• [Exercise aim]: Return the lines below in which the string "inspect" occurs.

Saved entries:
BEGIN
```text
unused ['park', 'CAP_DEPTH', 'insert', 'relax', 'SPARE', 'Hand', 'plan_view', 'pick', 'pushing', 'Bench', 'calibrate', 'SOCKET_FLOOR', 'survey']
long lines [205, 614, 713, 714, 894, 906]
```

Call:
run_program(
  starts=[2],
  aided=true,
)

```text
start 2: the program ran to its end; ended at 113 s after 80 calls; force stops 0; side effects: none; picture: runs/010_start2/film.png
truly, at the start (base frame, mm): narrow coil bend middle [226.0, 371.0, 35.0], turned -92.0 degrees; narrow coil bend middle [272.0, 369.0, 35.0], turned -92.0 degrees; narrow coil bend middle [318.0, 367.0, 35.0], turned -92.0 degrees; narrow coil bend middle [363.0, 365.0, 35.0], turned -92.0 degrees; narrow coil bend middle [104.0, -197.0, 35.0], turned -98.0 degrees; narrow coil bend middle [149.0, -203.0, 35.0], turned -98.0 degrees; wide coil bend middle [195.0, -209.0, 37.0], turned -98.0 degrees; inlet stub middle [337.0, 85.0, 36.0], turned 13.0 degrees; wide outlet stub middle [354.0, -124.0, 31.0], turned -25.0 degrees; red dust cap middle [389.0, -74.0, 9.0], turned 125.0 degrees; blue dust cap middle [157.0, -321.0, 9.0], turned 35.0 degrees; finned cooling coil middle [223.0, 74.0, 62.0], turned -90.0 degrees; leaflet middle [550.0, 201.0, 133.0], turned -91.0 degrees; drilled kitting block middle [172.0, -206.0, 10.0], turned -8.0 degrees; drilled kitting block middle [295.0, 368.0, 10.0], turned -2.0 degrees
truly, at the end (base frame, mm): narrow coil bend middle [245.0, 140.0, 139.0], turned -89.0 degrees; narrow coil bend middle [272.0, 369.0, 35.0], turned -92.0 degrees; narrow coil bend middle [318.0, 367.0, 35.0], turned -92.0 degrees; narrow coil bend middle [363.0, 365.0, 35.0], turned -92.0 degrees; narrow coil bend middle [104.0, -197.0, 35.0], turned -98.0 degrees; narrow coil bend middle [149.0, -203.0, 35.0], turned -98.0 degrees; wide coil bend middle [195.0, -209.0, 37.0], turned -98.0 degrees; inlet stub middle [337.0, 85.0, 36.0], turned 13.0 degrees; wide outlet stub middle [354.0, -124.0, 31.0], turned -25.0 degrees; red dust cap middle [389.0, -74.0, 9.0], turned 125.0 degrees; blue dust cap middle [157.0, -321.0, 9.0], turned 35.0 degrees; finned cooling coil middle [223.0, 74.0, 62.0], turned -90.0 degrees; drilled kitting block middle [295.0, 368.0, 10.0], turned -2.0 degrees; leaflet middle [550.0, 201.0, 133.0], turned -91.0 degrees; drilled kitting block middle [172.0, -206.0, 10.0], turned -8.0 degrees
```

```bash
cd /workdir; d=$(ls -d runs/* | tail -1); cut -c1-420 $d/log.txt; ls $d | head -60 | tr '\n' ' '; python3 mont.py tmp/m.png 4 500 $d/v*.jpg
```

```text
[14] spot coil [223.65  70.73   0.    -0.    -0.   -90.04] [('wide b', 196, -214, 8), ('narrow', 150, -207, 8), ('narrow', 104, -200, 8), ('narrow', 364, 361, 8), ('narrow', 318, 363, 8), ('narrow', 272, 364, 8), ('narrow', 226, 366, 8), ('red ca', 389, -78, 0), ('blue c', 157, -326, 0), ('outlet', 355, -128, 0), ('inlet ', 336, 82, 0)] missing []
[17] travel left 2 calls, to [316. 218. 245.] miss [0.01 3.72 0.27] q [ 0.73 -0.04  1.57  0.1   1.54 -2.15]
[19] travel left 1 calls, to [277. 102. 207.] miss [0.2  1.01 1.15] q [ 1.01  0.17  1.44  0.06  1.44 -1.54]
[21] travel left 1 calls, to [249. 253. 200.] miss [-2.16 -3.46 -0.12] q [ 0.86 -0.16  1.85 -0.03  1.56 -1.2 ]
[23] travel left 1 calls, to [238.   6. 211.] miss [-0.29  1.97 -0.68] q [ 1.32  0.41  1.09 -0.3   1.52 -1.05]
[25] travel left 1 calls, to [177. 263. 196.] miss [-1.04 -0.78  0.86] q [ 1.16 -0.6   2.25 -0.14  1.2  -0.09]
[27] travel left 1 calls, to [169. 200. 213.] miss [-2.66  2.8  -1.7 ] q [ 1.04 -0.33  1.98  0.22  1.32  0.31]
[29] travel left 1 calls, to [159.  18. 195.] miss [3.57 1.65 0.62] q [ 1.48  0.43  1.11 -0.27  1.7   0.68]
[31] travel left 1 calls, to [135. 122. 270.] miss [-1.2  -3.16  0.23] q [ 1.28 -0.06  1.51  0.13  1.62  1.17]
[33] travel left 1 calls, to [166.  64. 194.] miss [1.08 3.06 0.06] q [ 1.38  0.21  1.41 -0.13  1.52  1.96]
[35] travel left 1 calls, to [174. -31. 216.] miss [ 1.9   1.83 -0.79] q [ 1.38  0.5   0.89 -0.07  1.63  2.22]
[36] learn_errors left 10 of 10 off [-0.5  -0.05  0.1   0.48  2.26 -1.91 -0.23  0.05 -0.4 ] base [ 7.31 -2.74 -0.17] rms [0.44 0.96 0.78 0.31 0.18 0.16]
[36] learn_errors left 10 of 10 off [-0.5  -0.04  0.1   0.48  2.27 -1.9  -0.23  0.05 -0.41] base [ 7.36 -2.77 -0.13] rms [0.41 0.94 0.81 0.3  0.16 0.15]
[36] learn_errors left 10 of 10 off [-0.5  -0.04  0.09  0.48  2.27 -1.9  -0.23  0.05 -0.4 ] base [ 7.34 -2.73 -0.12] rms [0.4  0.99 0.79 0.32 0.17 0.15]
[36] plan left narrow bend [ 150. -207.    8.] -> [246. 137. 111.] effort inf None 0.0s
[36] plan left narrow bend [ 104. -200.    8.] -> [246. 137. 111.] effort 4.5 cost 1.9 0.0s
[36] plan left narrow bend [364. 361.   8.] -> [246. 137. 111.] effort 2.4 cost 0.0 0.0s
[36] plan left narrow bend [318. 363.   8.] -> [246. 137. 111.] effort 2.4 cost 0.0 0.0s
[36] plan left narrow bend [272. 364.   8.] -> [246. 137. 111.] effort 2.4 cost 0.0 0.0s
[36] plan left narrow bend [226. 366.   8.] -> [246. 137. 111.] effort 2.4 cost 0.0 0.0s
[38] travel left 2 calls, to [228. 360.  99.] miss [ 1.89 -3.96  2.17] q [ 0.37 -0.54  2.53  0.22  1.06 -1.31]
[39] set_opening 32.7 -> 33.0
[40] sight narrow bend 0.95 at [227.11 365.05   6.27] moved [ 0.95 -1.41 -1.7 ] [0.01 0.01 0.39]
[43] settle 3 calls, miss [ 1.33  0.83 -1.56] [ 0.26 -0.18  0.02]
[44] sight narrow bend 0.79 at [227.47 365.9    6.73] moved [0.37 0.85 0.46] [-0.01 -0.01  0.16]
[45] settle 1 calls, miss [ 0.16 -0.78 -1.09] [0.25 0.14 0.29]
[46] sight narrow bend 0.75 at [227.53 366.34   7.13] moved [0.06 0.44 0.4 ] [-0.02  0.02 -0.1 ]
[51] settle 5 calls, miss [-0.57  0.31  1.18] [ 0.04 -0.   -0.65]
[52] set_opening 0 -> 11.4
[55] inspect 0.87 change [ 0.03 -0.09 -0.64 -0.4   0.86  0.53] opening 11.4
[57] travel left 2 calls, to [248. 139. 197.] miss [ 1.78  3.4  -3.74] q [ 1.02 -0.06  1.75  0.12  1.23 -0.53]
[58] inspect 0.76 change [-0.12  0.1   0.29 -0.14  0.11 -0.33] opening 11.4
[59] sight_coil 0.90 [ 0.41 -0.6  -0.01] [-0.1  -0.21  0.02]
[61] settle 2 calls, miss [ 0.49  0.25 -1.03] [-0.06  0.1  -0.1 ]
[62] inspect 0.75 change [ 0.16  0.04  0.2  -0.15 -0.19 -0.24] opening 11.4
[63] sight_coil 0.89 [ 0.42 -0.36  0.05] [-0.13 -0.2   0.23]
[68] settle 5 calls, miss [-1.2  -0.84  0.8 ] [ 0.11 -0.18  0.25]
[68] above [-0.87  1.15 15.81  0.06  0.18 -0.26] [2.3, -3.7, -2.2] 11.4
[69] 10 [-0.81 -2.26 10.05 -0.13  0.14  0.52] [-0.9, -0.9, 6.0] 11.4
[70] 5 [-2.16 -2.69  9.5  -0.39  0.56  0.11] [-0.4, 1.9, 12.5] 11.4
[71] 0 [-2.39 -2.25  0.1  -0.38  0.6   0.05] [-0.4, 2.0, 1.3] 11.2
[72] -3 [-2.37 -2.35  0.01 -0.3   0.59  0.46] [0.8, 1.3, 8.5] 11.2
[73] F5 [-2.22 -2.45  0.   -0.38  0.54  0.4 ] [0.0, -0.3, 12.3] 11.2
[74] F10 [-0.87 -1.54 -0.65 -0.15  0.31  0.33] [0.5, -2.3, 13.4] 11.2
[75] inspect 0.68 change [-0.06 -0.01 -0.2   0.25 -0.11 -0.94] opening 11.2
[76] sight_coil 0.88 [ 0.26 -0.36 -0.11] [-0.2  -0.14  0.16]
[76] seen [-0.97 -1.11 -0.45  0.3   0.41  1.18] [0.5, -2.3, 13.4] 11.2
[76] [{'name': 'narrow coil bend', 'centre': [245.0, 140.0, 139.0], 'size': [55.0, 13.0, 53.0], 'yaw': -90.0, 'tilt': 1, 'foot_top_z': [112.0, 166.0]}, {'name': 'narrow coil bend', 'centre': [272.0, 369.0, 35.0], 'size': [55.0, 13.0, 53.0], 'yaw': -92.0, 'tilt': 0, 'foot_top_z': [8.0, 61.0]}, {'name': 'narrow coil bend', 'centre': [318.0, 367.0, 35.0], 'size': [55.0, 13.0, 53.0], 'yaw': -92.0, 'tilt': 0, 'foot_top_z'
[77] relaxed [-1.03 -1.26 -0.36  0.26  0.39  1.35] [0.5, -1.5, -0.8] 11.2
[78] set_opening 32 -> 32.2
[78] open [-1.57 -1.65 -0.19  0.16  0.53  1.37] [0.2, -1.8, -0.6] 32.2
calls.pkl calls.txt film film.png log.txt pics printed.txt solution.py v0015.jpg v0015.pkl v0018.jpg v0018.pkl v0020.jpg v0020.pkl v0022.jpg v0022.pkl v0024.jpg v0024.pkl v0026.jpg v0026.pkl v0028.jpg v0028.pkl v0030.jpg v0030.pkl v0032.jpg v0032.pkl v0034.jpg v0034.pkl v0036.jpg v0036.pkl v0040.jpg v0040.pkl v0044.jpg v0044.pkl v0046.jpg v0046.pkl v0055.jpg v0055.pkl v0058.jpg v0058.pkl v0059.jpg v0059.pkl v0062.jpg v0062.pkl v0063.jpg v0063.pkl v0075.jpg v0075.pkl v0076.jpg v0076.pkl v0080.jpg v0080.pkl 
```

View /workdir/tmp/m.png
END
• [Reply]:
[55] inspect 0.87 change [ 0.03 -0.09 -0.64 -0.4   0.86  0.53] opening 11.4
[58] inspect 0.76 change [-0.12  0.1   0.29 -0.14  0.11 -0.33] opening 11.4
[62] inspect 0.75 change [ 0.16  0.04  0.2  -0.15 -0.19 -0.24] opening 11.4
[75] inspect 0.68 change [-0.06 -0.01 -0.2   0.25 -0.11 -0.94] opening 11.2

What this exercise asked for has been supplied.